Le sénateur amércian Dick Durbin (g) et Alan Gross, un Américain de 65 ans détenu pendant 5 ans à La Havane, le 17 décembre 2014 dans le Maryland (Office of Sen. Dick Durbin/AFP-Ben Marter)

Parallèlement, un espion à la solde du Renseignement américain, écroué à Cuba depuis 20 ans et dont très peu de gens connaissaient l'existence, a été libéré de prison. Trois Cubains, écroués aux Etats-Unis après avoir été condamnés à de lourdes peines pour espionnage, ont également retrouvé la liberté.

Les relations entre Washington et La Havane ont été marquées par une succession d'épisodes tendus depuis le début des années 60. Celui de la baie des Cochons, lorsqu'en avril 1961, près de 1.400 exilés cubains entraînés et payés par la CIA ont tenté sans y parvenir de débarquer sur l'île, a marqué les esprits.

- Signes de détente -

Les tensions entre les deux pays ont connu leur point d'orgue en octobre 1962, lorsqu'un avion espion américain repère sur l'île des missiles nucléaires soviétiques dirigés vers les Etats-Unis. Le monde se prépare alors à une guerre nucléaire. Mais le 28 octobre, sans consulter Castro, le dirigeant russe Nikita Khrouchtchev cède et accepte le retrait des missiles en échange d'un engagement solennel des Etats-Unis de ne pas envahir Cuba. En sous-main, Moscou obtient aussi le retrait des missiles américains déployés en Turquie.

Rapprochement historique etntre les Etats-Unis et Cuba (AFP-P. Pizarro/P. Defosseux)

Depuis l'arrivée de Raul Castro au pouvoir en 2006, quelques timides signes de détente entre les deux pays étaient apparus. En décembre 2013, MM. Obama et Castro avaient échangé une poignée de mains à Johannesburg à l'occasion d'une cérémonie d'hommage à l'ancien président sud-africain Nelson Mandela. Dans le cadre de la riposte face à Ebola, les Etats-Unis et Cuba ont par ailleurs multiplié en octobre les échanges d'amabilités.
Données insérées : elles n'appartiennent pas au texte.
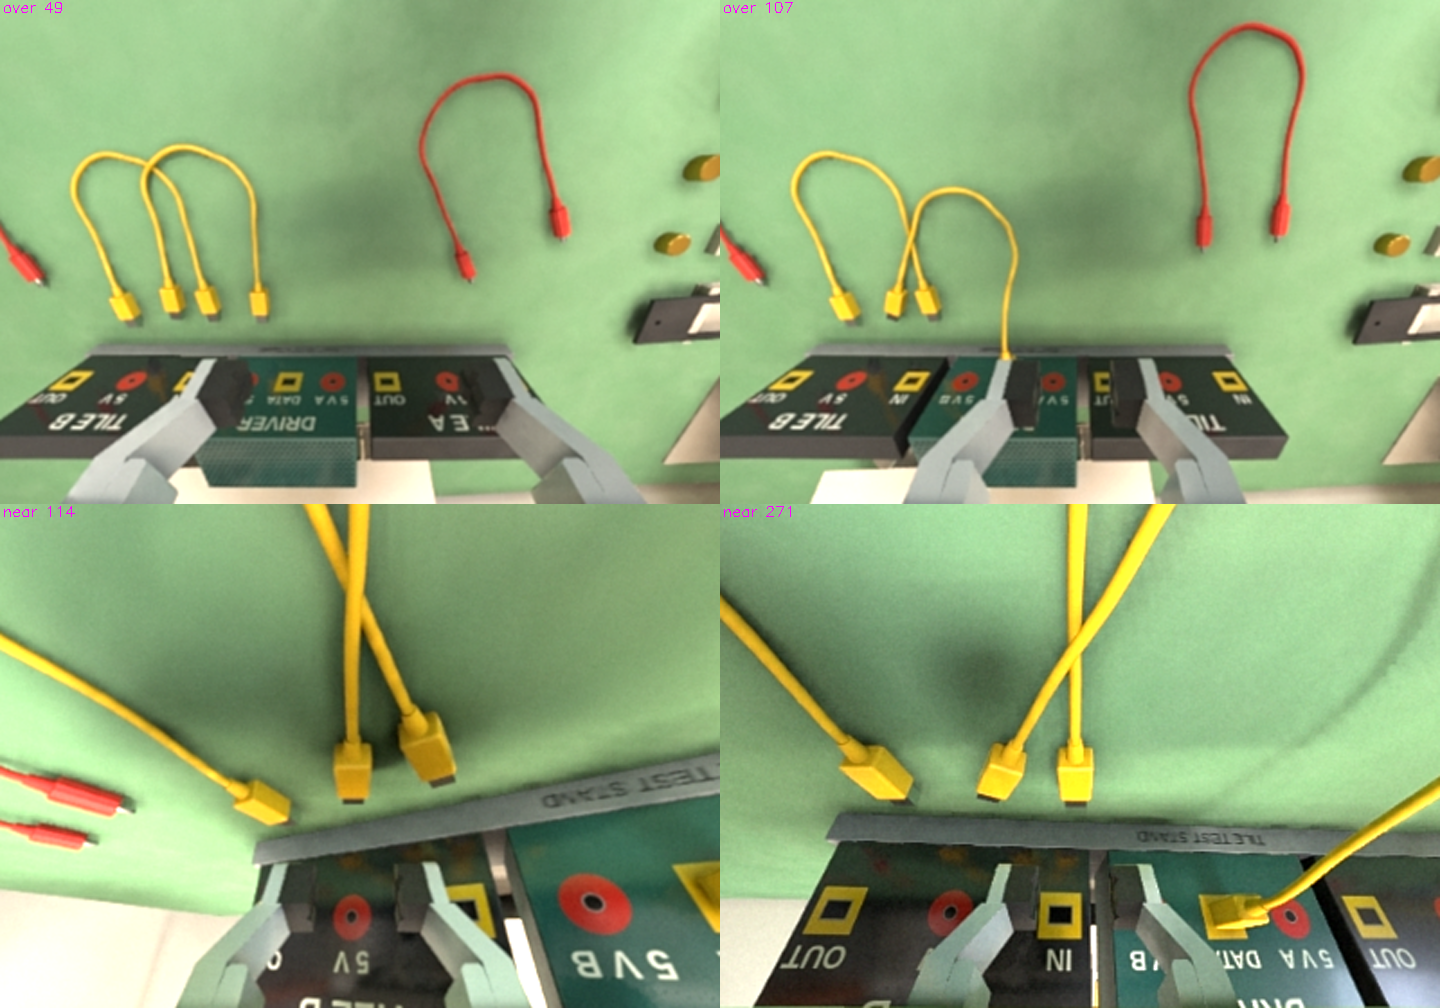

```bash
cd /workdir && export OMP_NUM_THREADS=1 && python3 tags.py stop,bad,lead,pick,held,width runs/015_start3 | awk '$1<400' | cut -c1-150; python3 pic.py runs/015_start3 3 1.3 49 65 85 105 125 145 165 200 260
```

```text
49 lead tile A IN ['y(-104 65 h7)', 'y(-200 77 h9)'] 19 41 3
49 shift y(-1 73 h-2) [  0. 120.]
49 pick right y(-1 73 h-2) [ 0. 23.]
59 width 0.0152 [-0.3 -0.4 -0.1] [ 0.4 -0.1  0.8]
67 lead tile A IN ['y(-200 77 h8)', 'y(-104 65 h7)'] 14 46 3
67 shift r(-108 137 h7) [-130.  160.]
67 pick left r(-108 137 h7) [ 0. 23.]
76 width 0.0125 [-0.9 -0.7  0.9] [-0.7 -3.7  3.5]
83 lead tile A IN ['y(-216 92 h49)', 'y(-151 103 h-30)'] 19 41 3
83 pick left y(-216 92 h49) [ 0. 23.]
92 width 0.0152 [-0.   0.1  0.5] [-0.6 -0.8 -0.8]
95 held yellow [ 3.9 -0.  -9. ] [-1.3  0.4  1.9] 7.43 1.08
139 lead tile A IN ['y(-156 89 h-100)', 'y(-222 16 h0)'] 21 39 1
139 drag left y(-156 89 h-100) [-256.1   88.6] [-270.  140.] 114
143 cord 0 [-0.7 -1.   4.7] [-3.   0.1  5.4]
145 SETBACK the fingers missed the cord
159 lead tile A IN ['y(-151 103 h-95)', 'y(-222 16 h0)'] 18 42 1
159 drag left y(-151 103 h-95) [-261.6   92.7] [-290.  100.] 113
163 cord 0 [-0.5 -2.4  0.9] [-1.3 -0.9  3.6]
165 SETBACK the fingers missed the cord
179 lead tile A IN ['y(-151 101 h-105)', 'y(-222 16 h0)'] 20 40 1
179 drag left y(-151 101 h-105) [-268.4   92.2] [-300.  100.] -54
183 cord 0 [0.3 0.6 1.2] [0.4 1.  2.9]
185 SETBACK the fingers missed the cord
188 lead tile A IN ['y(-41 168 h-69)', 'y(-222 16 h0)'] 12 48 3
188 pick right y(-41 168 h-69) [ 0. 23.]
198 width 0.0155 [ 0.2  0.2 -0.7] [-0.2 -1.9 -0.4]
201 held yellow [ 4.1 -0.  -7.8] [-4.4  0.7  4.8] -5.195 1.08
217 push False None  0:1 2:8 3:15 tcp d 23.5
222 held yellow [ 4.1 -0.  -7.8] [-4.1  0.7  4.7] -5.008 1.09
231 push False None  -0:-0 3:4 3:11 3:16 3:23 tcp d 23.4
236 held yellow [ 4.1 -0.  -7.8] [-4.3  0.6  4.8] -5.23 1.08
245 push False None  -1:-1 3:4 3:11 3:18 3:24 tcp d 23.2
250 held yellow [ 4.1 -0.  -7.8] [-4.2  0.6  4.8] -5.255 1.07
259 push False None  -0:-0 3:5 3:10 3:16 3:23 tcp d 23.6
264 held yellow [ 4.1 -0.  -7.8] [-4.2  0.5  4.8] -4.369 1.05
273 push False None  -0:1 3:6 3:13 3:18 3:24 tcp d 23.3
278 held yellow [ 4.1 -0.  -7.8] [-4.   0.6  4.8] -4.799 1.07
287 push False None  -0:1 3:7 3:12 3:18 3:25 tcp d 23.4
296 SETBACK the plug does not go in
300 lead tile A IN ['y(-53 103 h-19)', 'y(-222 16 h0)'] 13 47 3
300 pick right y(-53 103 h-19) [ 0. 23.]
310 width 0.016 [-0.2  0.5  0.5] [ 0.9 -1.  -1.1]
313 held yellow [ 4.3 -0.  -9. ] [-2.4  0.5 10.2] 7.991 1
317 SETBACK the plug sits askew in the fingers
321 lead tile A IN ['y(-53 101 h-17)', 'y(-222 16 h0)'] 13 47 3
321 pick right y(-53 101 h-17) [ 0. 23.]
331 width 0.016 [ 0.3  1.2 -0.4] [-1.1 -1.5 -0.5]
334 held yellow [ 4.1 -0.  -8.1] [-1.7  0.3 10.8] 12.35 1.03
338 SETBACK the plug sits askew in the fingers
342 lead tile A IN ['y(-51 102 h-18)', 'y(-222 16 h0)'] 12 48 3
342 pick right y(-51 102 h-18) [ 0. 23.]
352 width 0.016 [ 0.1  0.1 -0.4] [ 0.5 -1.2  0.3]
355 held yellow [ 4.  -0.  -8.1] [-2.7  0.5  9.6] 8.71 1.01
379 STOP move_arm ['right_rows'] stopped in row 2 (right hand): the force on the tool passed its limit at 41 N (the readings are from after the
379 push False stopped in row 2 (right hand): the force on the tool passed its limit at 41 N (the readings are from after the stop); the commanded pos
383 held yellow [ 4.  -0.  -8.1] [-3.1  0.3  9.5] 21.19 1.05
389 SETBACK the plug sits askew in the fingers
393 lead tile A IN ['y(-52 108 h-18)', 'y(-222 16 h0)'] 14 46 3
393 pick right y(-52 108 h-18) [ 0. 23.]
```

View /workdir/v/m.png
Si Washington avait maintenu jusqu'à ce jour une ligne ferme envers La Havane, plusieurs sondages montrent toutefois qu'une majorité d'Américains étaient favorables à un changement de politique.

La bataille autour d'une éventuelle levée de l'embargo s'annonce cependant rude au Congrès américain où plusieurs parlementaires hostiles à toute main tendue envers Cuba ont vivement réagi à l'initiative de Barack Obama.

Le sénateur républicain Lindsey Graham a promis de faire tout ce qui est en son pouvoir "pour bloquer l'utilisation de fonds pour ouvrir une ambassade à Cuba", jugeant que normaliser les relations avec Cuba était "une mauvaise idée au mauvais moment".

"La Maison Blanche a tout concédé, mais obtenu peu de choses", a de son côté déclaré Marco Rubio, sénateur de Floride, où vivent de nombreux réfugiés cubains très hostiles au régime de Raul Castro.

Depuis 50 ans, des centaines de milliers de Cubains ont émigré, pour la grande majorité aux Etats-Unis. Aux émigrés "politiques" des premières années de la Révolution, ont succédé des milliers de d'émigrés plus "économiques" qui ont conservé des attaches et de la famille dans l'île.